Business
Constituents Make Their Bailout Views Known
WASHINGTON — Americans’ anger is in full bloom, jumping off the
screen in capital letters and exclamation points, in the e-mail
in-boxes of elected representatives in the nation’s capital.
“I
am hoping Congress can find the backbone to stand on their feet and not
their knees before BIG BUSINESS,” one correspondent wrote to
Representative Jim McDermott of Washington.
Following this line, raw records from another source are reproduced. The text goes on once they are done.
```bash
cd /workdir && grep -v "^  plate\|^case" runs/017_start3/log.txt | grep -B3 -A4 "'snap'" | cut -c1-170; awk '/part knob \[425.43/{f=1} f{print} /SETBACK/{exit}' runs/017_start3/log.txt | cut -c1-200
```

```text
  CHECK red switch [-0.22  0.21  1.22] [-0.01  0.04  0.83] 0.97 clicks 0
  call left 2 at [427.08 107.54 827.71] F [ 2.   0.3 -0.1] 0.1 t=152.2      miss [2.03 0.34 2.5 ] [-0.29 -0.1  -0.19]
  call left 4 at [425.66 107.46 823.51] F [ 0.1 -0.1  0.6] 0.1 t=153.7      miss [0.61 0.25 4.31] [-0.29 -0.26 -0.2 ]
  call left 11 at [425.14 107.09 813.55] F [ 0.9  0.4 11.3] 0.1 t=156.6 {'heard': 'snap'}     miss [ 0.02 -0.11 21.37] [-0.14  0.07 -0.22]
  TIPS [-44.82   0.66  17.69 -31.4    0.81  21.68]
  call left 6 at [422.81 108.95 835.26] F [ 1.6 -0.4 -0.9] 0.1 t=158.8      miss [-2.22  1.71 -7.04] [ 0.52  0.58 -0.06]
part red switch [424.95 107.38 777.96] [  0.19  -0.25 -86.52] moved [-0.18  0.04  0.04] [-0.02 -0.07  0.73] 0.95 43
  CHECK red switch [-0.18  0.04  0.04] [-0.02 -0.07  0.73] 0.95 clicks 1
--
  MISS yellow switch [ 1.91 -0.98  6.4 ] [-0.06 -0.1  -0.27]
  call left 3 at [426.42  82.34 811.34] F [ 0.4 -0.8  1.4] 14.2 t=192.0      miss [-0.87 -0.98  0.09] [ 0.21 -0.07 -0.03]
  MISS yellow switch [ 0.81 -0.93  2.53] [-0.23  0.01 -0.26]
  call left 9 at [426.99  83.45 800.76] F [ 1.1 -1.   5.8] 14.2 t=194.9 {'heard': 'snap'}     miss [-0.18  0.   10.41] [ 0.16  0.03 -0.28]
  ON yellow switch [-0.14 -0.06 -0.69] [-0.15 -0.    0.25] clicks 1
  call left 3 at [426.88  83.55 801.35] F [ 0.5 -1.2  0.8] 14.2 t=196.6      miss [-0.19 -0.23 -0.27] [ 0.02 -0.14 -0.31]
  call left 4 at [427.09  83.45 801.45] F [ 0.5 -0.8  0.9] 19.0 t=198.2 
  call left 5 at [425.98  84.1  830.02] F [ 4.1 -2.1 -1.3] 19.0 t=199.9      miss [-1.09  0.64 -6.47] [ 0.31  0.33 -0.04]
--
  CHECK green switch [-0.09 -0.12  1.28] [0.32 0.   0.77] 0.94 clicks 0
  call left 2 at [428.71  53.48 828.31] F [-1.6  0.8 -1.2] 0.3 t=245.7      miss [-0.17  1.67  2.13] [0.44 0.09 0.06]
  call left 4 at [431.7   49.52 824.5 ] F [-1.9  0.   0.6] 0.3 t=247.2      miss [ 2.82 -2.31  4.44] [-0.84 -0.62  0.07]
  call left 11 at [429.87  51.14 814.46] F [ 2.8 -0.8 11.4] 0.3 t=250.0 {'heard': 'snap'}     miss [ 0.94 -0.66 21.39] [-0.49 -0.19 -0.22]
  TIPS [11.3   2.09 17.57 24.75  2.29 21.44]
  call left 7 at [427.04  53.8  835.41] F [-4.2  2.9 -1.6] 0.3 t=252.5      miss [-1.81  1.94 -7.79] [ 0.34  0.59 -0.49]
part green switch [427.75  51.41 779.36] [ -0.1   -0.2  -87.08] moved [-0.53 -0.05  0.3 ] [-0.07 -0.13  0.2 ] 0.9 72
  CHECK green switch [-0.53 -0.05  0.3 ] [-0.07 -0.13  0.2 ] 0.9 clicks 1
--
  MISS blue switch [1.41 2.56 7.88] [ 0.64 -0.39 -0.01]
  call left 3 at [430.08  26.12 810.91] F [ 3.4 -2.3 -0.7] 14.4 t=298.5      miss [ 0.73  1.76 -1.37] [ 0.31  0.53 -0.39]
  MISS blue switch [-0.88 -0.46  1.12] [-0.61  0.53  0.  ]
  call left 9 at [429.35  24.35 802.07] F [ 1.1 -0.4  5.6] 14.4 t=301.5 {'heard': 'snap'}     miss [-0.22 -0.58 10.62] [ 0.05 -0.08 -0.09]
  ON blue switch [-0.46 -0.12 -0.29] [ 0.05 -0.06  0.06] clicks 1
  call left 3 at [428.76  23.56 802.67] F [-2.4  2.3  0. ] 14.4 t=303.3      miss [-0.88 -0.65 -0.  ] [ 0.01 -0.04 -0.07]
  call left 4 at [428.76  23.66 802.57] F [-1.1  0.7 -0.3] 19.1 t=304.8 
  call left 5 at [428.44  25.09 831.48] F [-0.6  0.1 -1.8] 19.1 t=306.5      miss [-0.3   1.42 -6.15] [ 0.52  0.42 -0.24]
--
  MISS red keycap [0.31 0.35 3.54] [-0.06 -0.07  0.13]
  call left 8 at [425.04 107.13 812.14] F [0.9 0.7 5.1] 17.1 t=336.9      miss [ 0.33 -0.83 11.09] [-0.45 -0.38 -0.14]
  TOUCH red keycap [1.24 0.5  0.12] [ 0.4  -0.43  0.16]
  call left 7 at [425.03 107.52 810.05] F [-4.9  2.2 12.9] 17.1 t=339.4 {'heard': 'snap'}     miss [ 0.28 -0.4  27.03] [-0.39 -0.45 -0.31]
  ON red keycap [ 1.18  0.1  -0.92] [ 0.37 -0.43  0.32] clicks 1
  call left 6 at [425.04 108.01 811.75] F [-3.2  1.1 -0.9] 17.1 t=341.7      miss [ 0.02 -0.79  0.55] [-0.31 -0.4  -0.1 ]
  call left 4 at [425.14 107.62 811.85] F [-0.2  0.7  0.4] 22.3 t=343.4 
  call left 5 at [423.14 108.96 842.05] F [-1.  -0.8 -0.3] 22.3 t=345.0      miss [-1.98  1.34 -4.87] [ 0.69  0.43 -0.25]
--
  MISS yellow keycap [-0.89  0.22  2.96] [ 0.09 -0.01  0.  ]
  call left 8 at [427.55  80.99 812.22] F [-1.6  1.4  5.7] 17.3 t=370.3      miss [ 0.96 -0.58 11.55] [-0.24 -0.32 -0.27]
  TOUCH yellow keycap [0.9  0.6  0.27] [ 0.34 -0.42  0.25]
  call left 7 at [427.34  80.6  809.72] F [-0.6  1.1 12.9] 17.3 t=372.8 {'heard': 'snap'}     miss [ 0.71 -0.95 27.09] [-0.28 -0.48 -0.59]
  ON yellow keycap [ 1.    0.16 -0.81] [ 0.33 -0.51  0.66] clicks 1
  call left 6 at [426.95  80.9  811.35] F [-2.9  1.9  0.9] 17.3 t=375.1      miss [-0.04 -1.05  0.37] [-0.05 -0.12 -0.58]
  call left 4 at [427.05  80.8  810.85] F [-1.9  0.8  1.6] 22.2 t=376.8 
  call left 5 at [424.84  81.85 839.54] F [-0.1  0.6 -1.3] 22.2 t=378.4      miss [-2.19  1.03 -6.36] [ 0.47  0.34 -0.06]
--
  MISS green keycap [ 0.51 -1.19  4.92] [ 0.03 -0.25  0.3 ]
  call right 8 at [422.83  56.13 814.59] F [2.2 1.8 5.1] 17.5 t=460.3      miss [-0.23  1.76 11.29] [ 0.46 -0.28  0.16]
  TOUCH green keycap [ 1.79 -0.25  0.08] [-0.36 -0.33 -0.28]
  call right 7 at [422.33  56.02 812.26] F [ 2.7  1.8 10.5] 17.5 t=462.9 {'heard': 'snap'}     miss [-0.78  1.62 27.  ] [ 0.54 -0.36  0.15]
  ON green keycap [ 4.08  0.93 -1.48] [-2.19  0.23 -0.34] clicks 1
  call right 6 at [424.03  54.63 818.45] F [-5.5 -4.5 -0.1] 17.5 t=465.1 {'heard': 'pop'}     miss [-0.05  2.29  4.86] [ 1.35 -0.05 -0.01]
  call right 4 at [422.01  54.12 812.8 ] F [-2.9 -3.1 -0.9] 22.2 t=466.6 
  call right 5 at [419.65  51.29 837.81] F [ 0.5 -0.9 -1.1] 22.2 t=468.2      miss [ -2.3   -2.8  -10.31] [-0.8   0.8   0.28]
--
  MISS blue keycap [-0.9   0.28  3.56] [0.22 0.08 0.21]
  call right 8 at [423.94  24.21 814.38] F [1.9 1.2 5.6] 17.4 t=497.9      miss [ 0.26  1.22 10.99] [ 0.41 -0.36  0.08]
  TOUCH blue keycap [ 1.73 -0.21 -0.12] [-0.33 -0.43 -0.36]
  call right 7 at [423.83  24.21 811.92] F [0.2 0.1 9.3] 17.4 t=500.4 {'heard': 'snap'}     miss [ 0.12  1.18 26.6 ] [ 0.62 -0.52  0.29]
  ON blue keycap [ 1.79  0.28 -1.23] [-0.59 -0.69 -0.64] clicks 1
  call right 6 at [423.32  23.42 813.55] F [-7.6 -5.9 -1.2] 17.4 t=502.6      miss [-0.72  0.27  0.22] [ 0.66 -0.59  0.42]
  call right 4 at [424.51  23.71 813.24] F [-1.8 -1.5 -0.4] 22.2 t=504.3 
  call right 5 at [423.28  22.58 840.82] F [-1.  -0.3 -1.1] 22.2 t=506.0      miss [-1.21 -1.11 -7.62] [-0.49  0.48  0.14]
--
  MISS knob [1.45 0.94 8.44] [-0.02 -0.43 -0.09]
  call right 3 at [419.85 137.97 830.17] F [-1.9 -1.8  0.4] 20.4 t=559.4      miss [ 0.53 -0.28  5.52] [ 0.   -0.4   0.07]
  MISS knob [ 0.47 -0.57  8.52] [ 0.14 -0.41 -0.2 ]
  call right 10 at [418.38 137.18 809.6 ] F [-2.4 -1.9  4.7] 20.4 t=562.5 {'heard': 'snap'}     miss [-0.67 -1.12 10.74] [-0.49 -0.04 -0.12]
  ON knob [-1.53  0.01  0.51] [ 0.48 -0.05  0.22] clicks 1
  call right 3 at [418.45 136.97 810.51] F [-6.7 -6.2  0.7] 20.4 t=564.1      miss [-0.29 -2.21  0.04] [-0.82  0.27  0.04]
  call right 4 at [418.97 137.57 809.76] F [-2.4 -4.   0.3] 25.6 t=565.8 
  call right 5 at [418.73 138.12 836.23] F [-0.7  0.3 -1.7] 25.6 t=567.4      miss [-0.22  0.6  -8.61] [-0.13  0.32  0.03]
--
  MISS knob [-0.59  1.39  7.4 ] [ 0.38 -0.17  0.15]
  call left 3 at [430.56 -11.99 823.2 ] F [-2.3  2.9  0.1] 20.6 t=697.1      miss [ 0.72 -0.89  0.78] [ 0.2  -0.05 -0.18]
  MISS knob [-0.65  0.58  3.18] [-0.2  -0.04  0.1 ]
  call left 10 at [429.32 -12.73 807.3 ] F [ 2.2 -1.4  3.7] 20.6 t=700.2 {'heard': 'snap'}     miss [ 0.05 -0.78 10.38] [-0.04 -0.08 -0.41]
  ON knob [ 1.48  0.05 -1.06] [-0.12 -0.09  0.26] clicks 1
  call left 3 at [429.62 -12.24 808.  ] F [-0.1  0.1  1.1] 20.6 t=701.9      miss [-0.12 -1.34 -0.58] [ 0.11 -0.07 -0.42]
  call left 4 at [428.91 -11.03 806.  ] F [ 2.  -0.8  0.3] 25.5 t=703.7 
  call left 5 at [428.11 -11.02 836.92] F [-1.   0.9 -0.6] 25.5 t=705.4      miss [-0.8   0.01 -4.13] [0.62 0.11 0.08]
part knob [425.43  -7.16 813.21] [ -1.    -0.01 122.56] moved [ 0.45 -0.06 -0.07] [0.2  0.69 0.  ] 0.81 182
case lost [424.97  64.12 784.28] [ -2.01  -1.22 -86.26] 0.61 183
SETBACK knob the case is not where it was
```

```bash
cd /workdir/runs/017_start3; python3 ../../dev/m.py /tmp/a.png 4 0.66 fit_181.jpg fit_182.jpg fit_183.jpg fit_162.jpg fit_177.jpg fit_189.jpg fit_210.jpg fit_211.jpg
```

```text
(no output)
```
“I’d rather leave a better world to my children — NOT A BANKRUPT NATION. Whew! Pardon my shouting,” wrote another.
Mr.
McDermott is a liberal Democrat, but his e-mail messages look a lot
like the ones that Representative Candice S. Miller, a conservative
Republican from Michigan, is receiving. “NO BAILOUT, I am a registered
republican,” one constituent wrote. “I will vote and campaign hard
against you if we have to subsidize the very people that have sold out
MY COUNTRY.”
The backlash, in phone calls as well as e-mail
messages, is putting lawmakers in a quandary as they weigh what many
regard as the most consequential decision of their careers: whether to
agree to President Bush’s request to spend an estimated $700 billion in
taxpayer money to rescue the financial services system.
Around
the country, Republican and Democratic voters are rising up in outright
opposition to the White House plan or, at the very least, to express
concern that it is being pushed through Congress in haste.
Lawmakers,
in turn, are agonizing over what to do. Mrs. Miller said she had been
“trying to be very deliberative about it,” listening to administration
officials like Treasury Secretary Henry M. Paulson Jr.,
consulting with bankers from her district and independent experts. She
sounded torn Wednesday, saying she was looking for guidance from
Republican leaders and hoping they would come together with their
Democratic counterparts on a bipartisan plan.
“I would say it’s
the most concerned I’ve been since I’ve been in Congress,” said the
congresswoman, a former Michigan secretary of state who won her House
seat in 2002. “I appreciate all of the input that I’m getting from my
constituents, but I’m just not reacting to that — I can’t until I
understand it better and feel comfortable with my vote. And I’m not
sure how I’m going to be voting yet.”
Meanwhile, the complaints
keep coming, and several Congressional offices agreed to share them
with reporters, though only on condition that the senders’ names not be
published, for privacy reasons.
Senator Barbara Boxer,
Democrat of California, has received nearly 17,000 e-mail messages,
nearly all opposed to the bailout, her office said. More than 2,000
constituents called Ms. Boxer’s California office on Tuesday alone;
just 40 favored the bailout. Her Washington office received 918 calls.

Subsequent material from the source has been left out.